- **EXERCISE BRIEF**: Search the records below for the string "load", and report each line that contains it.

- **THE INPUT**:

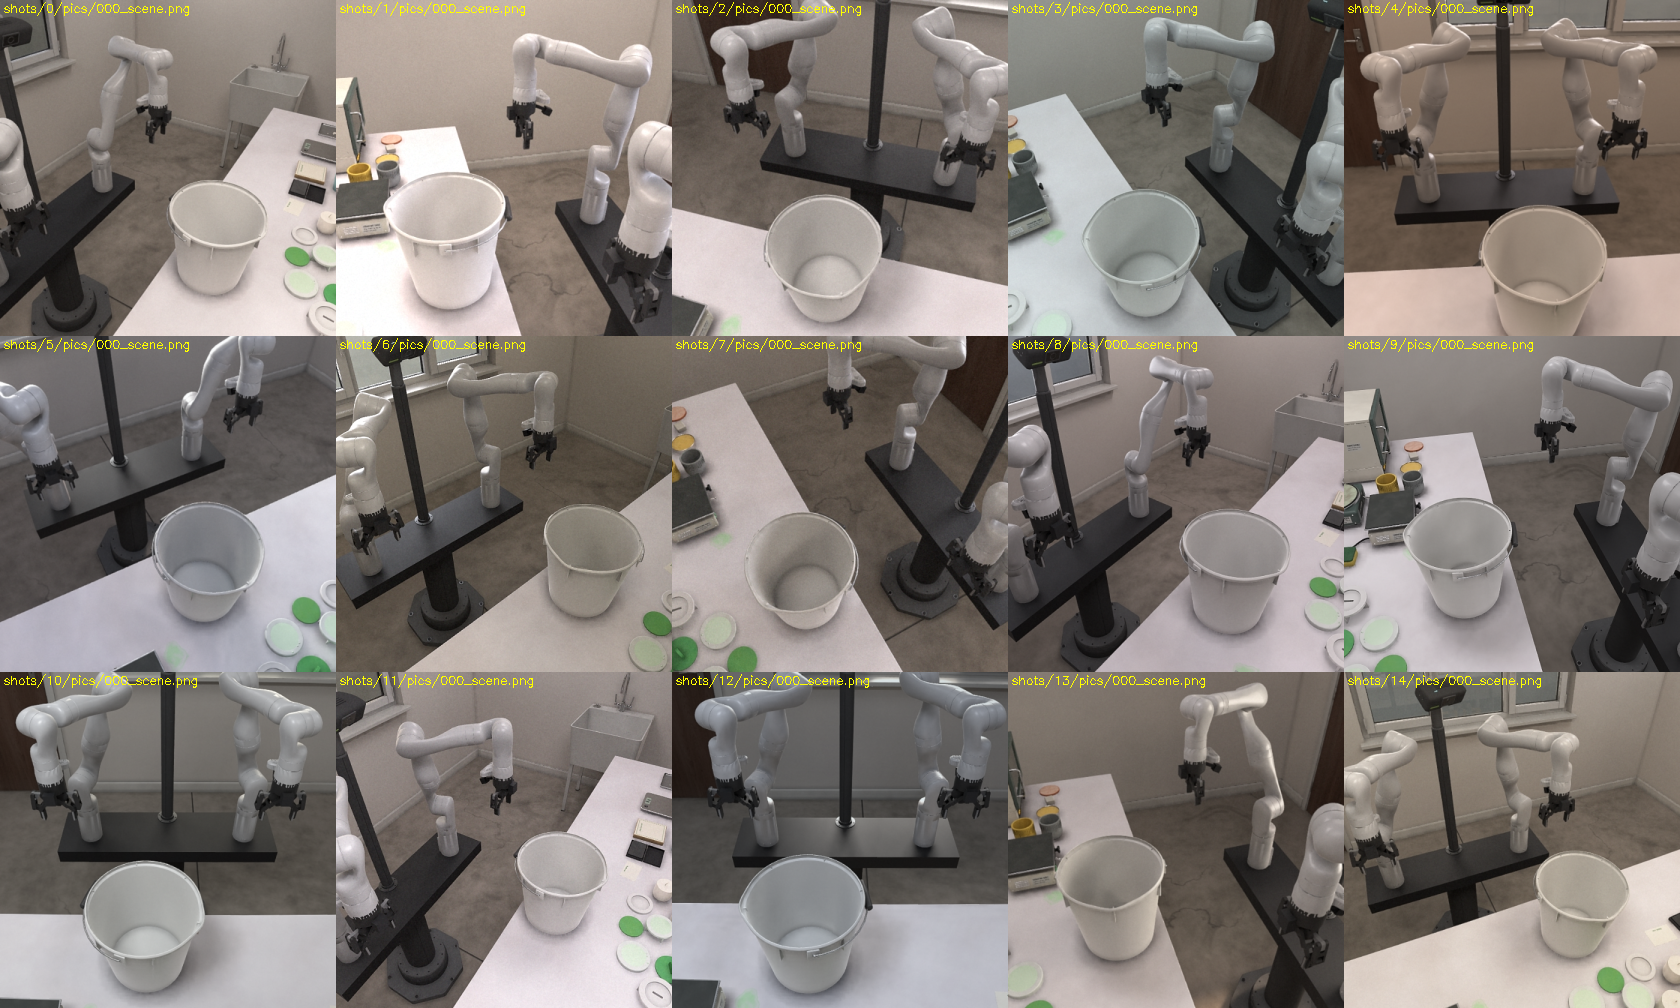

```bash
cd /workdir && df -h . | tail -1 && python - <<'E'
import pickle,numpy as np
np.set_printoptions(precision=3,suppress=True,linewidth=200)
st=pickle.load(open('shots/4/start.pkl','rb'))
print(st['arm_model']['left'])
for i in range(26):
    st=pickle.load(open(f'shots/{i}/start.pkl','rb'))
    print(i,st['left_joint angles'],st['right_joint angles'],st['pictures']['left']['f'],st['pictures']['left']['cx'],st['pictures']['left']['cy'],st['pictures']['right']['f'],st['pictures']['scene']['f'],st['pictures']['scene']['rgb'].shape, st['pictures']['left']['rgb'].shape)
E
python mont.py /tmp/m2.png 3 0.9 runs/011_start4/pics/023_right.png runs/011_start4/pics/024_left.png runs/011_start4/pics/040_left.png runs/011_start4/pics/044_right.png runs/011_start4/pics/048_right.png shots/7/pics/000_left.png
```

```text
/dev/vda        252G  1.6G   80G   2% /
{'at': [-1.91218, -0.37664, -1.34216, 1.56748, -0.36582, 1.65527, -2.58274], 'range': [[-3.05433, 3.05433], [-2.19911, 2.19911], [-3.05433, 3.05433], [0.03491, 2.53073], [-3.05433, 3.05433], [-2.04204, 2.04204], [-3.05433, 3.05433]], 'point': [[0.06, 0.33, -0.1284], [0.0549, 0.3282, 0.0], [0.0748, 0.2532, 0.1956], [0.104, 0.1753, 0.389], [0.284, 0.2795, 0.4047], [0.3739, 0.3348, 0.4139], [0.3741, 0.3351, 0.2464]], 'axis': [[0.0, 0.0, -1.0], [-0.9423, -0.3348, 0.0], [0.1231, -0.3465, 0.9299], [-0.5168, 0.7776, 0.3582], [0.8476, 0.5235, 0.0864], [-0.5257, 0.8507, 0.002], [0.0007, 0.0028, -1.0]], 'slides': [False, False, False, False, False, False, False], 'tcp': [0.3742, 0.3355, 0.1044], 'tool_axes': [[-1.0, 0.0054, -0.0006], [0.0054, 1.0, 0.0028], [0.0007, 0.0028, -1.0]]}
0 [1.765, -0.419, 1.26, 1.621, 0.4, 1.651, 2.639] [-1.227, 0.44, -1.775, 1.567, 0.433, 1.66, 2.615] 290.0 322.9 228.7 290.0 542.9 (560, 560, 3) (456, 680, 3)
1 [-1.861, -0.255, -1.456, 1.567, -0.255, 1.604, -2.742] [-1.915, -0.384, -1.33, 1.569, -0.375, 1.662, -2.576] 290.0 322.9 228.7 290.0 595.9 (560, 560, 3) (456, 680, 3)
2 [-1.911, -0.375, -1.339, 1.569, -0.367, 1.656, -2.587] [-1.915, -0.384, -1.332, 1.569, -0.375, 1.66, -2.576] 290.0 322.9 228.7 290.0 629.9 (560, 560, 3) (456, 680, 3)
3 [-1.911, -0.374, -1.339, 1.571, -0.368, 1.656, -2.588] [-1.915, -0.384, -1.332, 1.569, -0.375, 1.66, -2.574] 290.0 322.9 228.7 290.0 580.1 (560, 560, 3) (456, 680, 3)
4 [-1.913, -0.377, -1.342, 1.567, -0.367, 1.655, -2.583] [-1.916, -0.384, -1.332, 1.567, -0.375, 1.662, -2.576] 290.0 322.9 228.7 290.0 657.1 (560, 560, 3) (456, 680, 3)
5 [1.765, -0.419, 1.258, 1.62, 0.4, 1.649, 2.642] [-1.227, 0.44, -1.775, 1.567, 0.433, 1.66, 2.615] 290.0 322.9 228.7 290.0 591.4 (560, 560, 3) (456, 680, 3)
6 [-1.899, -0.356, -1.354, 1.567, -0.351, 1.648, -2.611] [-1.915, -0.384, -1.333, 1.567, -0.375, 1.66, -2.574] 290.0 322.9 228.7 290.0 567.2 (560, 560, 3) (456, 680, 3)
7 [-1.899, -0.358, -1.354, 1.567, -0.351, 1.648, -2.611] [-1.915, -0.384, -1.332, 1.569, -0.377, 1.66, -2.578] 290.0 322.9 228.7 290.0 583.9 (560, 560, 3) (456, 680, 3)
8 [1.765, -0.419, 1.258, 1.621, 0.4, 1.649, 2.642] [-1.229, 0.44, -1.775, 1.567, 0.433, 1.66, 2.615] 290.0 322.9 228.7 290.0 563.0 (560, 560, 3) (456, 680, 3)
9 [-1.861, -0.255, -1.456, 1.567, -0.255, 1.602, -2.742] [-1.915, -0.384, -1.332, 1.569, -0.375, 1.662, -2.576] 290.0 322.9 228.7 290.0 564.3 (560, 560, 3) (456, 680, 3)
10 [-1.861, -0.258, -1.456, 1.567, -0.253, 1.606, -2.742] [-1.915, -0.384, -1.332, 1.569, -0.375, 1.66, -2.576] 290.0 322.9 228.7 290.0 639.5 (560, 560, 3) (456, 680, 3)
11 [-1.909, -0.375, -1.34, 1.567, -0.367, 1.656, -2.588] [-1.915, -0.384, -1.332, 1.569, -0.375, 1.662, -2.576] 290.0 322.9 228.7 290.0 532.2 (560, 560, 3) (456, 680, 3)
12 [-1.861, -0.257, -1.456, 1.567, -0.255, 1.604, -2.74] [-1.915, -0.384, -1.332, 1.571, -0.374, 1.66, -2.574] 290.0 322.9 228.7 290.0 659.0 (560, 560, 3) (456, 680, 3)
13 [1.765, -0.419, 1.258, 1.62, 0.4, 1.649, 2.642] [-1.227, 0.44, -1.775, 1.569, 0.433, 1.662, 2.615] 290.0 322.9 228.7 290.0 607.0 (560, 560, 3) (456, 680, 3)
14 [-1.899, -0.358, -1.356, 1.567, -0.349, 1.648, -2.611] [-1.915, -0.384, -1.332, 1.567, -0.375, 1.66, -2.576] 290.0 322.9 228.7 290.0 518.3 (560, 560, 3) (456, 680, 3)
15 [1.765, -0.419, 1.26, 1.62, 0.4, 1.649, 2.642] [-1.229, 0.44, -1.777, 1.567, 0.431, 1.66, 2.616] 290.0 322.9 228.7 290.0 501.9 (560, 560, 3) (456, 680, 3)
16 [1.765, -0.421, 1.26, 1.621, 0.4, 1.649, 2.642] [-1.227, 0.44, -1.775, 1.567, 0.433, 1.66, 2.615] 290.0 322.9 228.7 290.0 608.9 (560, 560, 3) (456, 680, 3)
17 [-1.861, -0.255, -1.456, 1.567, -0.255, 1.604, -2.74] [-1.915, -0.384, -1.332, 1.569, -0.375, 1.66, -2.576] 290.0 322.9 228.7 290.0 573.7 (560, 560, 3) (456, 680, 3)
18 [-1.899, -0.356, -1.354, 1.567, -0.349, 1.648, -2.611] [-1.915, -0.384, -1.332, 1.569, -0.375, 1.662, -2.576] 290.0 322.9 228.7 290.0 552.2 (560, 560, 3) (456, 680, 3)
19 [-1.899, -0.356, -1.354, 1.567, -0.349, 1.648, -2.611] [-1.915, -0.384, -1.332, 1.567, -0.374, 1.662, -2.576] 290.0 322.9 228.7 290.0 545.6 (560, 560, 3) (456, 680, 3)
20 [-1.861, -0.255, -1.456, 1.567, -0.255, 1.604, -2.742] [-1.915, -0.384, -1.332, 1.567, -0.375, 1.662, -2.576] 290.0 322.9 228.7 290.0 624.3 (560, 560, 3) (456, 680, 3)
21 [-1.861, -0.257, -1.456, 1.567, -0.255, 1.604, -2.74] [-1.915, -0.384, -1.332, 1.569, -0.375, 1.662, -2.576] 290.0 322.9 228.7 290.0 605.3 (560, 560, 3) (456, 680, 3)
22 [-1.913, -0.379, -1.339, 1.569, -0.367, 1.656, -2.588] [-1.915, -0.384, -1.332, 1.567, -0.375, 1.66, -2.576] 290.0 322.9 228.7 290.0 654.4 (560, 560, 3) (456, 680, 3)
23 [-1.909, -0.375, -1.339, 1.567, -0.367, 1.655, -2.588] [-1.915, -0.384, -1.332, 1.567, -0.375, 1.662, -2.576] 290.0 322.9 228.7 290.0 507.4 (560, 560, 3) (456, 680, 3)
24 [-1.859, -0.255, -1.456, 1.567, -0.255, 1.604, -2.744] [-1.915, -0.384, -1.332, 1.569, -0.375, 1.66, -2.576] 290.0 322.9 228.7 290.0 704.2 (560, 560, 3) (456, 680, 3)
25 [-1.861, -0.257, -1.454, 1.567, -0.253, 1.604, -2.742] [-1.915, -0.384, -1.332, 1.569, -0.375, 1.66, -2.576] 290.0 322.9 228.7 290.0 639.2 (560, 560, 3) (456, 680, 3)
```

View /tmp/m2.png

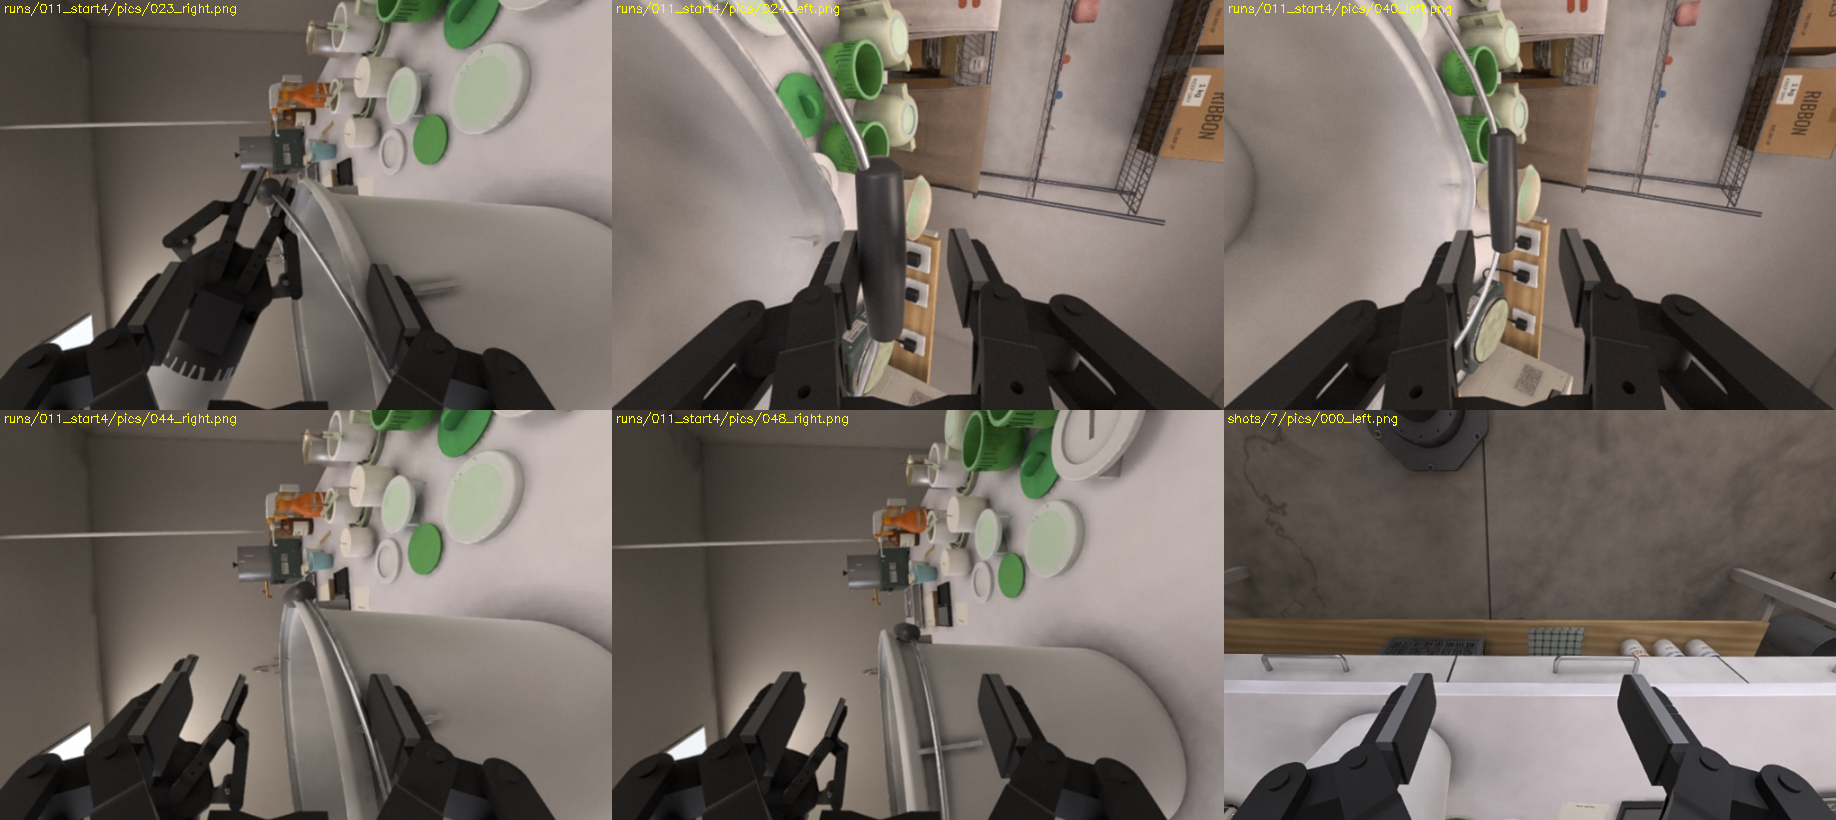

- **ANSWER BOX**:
st=pickle.load(open('shots/4/start.pkl','rb'))
    st=pickle.load(open(f'shots/{i}/start.pkl','rb'))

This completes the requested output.